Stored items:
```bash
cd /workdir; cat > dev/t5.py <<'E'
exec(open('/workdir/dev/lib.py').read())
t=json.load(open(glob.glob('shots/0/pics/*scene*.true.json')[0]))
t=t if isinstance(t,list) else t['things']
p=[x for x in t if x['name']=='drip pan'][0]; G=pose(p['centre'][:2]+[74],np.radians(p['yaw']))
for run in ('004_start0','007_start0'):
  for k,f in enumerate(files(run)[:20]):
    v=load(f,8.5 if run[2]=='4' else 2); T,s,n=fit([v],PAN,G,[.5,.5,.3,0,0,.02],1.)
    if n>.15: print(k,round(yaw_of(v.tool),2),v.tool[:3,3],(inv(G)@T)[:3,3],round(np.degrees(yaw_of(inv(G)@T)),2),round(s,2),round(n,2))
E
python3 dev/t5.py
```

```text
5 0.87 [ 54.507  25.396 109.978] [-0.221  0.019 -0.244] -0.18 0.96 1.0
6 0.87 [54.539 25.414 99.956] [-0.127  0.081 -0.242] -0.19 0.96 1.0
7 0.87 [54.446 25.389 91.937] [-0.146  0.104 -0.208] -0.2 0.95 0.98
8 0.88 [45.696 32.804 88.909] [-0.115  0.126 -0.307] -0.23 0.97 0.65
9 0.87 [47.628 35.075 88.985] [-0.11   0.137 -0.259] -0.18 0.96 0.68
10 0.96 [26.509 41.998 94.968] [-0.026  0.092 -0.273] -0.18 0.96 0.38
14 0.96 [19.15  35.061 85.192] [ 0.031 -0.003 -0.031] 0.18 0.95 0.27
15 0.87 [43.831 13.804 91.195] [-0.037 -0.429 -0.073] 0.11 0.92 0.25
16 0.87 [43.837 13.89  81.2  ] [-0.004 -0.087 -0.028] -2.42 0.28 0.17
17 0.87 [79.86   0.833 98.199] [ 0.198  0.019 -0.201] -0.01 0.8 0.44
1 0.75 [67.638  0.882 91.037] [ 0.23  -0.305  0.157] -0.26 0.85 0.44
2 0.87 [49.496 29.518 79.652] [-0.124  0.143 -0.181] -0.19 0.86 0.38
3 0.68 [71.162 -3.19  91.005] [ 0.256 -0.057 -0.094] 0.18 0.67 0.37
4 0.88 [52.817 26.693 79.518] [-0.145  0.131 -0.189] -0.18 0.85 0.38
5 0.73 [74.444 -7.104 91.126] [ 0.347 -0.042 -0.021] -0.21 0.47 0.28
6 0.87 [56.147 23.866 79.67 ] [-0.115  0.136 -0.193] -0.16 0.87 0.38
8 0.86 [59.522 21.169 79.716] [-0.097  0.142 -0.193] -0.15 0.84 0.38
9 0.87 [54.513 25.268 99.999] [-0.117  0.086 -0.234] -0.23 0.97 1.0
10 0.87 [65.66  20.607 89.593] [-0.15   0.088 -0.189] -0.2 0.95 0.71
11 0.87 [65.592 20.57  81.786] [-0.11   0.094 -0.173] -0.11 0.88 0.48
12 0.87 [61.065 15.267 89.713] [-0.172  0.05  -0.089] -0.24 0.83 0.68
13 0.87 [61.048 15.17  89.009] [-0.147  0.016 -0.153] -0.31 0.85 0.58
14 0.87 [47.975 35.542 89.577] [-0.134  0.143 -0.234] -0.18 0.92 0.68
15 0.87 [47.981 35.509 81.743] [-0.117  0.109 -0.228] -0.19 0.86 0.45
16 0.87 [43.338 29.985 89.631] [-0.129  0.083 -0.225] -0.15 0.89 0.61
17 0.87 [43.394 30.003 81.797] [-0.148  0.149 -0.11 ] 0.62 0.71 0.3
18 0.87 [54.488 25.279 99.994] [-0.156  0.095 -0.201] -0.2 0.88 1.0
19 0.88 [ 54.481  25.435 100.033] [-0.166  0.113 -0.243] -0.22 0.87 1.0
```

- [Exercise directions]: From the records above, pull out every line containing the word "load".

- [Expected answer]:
t=json.load(open(glob.glob('shots/0/pics/*scene*.true.json')[0]))
    v=load(f,8.5 if run[2]=='4' else 2); T,s,n=fit([v],PAN,G,[.5,.5,.3,0,0,.02],1.)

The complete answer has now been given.